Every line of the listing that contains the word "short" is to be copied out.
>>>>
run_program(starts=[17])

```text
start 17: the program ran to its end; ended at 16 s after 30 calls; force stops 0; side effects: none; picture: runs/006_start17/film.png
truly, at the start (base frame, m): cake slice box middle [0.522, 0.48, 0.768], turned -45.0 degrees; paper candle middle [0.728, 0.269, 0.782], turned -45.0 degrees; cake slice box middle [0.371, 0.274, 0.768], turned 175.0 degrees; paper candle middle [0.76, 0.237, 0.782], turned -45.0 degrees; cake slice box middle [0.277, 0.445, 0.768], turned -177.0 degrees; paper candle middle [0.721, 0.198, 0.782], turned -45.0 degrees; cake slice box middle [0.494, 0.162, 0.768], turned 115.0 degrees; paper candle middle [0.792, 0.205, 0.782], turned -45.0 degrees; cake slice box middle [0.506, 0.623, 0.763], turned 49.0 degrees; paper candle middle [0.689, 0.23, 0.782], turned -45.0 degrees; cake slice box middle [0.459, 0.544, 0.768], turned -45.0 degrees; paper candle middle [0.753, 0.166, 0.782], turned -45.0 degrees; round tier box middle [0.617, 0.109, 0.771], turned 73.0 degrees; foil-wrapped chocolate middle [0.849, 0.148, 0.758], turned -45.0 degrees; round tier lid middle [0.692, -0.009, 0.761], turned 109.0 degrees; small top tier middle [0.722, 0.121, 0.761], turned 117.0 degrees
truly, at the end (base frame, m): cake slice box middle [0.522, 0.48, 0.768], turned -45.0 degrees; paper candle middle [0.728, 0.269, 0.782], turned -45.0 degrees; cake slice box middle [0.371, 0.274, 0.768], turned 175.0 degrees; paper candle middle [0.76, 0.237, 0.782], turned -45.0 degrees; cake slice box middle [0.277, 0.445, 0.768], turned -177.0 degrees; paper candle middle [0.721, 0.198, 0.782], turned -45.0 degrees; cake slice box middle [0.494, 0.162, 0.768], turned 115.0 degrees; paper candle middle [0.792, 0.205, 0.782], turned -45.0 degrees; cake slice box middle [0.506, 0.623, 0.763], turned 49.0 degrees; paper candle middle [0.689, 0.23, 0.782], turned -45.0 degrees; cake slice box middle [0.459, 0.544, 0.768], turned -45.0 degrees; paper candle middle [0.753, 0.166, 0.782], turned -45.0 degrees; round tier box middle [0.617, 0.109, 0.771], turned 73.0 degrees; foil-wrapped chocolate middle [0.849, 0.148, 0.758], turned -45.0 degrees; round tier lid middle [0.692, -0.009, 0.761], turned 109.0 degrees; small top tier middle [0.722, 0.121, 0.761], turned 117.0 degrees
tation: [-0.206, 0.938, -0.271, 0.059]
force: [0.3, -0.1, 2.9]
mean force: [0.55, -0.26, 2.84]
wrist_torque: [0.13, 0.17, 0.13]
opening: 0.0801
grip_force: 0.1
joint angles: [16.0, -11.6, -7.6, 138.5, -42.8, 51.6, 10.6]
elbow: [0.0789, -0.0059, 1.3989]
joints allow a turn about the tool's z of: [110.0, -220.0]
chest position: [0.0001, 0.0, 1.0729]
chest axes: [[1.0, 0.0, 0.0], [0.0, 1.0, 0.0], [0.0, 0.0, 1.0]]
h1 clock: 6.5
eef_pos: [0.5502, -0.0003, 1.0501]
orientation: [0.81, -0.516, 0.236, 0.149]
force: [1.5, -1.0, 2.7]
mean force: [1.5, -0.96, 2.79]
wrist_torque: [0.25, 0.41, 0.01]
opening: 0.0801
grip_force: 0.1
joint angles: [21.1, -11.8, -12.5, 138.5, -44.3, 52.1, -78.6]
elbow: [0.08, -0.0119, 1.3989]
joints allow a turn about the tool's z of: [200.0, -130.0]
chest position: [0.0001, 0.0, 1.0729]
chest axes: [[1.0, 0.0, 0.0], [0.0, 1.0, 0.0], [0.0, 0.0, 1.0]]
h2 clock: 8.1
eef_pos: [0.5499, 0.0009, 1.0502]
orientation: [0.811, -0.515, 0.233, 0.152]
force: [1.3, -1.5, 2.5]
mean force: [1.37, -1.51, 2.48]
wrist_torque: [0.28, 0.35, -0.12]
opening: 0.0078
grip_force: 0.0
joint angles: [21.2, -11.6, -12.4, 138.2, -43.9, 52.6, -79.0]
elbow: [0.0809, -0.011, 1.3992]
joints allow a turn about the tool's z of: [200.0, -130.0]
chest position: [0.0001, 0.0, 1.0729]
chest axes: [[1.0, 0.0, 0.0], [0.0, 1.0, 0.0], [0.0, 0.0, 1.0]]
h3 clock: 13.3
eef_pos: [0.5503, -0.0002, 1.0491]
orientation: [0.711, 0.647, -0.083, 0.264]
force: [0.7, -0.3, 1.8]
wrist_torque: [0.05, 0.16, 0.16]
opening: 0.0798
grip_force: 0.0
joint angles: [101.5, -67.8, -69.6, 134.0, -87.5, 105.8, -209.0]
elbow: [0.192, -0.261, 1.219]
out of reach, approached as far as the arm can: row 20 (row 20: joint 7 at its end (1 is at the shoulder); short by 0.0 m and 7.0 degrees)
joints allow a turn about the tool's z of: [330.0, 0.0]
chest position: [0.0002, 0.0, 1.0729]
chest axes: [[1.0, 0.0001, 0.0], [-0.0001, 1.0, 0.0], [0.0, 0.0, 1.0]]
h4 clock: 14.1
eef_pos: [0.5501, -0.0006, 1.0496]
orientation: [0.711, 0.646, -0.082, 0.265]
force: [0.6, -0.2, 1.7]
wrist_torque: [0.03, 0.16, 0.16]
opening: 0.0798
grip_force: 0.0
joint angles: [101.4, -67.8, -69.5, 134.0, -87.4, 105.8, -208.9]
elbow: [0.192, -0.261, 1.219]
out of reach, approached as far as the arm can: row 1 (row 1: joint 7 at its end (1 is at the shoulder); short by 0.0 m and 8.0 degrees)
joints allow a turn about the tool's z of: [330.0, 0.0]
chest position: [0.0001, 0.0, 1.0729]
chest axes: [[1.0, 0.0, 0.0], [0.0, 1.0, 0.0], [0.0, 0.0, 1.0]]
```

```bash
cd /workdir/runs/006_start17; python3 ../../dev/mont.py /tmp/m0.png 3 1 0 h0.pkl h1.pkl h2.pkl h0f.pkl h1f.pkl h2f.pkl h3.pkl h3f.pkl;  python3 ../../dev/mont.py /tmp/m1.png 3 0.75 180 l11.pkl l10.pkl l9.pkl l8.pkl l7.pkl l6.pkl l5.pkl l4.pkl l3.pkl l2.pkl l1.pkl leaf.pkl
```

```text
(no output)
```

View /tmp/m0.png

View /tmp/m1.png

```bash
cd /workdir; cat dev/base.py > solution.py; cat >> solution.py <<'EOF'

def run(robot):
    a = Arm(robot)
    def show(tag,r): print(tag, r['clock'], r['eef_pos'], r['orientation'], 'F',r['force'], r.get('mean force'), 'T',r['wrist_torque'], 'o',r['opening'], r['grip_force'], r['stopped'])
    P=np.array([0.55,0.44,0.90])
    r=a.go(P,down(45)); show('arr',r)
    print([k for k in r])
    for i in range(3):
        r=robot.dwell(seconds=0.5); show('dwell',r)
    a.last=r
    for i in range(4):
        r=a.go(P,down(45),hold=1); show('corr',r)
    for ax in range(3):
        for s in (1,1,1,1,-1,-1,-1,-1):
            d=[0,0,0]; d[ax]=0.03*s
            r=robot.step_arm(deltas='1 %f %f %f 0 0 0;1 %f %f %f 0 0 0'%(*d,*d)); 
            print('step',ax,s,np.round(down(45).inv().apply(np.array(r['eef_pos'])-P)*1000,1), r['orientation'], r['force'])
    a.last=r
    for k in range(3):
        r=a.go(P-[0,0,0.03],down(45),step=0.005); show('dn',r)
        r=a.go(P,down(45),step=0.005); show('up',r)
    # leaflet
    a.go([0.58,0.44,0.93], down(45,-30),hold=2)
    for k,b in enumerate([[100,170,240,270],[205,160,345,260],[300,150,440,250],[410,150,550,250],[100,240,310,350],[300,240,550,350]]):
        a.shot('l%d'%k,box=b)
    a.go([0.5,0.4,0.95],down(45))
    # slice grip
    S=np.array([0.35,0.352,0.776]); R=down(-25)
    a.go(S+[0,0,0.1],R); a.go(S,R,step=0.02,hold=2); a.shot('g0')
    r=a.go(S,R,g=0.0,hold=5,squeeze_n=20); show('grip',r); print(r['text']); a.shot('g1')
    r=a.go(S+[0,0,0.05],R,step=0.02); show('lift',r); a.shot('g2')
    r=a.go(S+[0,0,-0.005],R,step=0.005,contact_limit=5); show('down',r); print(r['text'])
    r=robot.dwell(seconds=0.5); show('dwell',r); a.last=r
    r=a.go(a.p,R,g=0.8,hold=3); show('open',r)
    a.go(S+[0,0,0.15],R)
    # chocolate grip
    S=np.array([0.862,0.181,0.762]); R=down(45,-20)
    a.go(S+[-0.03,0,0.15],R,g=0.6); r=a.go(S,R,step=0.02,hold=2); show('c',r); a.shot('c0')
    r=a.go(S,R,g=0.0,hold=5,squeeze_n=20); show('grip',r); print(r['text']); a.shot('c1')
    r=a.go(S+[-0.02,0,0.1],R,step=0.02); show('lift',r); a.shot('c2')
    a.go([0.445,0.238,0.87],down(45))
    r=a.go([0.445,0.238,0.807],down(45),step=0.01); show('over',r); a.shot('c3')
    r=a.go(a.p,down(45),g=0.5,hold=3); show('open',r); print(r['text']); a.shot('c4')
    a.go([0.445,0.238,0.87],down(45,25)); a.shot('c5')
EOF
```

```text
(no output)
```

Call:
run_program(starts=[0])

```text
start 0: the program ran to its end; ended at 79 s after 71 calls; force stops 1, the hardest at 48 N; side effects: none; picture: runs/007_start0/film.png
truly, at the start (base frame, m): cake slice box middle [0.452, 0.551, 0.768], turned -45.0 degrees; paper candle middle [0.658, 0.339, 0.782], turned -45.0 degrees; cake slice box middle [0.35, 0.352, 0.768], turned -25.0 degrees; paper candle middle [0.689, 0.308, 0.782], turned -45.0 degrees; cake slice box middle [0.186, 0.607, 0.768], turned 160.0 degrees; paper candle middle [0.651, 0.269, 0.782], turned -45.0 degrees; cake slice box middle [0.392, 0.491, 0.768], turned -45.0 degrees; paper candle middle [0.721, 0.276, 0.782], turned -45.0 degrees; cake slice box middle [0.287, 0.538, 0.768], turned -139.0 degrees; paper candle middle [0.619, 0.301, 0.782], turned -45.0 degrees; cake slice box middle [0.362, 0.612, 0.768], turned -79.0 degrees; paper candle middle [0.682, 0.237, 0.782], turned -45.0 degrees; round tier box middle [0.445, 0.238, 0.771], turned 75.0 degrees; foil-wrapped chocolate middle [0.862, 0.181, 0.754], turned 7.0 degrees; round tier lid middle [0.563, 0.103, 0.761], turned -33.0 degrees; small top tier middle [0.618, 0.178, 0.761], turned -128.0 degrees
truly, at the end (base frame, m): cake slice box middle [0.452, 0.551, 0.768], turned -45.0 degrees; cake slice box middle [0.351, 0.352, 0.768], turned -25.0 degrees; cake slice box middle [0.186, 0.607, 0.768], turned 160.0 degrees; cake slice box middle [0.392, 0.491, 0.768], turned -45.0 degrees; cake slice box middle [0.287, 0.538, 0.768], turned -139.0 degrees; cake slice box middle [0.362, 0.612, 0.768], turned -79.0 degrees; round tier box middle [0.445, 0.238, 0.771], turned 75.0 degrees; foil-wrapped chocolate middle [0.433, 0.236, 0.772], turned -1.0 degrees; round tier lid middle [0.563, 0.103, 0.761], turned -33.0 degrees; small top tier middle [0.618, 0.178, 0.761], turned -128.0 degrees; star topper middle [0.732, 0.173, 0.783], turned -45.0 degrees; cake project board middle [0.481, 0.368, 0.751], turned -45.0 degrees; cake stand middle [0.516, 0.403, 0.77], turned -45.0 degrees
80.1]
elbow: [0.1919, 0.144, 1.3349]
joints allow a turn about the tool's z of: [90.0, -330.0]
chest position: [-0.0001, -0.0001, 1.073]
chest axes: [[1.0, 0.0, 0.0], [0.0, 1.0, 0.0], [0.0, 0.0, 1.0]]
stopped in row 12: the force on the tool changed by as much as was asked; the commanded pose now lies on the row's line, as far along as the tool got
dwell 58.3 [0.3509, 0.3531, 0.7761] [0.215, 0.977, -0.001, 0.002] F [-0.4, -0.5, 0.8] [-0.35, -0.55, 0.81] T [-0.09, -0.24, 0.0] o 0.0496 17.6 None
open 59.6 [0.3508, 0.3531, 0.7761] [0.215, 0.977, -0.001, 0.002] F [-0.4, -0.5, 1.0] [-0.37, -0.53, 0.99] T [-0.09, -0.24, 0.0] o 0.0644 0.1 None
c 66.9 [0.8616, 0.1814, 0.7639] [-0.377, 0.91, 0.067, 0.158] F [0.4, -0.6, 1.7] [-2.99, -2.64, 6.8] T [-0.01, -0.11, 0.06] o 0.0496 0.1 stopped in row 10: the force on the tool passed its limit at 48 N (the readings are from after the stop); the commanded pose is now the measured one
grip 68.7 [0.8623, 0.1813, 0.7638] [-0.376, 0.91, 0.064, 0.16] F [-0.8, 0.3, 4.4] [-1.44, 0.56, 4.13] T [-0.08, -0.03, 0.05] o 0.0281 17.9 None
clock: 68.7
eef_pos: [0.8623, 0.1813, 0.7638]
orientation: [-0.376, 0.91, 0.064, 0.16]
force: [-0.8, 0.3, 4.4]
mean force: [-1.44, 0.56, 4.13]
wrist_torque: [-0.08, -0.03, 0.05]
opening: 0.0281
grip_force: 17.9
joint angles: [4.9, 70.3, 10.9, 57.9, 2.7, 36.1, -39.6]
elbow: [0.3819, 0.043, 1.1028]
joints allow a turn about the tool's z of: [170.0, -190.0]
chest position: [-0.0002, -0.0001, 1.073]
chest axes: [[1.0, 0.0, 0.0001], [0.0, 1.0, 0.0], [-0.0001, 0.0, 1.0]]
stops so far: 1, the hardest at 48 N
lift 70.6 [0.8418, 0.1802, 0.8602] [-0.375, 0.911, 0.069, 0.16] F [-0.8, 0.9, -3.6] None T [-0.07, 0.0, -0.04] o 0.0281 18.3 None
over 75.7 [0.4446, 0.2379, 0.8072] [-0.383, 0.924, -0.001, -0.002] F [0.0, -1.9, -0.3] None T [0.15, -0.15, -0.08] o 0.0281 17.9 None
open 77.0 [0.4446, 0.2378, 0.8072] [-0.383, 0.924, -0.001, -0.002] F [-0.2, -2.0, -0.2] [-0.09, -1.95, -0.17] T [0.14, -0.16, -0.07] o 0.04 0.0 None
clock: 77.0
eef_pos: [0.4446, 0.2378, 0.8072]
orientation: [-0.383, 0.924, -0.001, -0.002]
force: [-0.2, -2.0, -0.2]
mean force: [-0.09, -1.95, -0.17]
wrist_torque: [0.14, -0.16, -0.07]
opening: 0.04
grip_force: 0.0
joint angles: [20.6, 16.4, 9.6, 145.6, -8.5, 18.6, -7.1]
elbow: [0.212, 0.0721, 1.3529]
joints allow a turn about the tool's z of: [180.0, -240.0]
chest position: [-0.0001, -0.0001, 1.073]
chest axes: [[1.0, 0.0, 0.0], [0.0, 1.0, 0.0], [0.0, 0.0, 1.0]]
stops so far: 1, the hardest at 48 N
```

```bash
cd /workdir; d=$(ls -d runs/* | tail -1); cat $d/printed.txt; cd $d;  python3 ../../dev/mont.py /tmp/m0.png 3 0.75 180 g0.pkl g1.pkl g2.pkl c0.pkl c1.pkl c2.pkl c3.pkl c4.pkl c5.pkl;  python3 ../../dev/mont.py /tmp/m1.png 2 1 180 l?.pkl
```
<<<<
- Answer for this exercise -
out of reach, approached as far as the arm can: row 20 (row 20: joint 7 at its end (1 is at the shoulder); short by 0.0 m and 7.0 degrees)
out of reach, approached as far as the arm can: row 1 (row 1: joint 7 at its end (1 is at the shoulder); short by 0.0 m and 8.0 degrees)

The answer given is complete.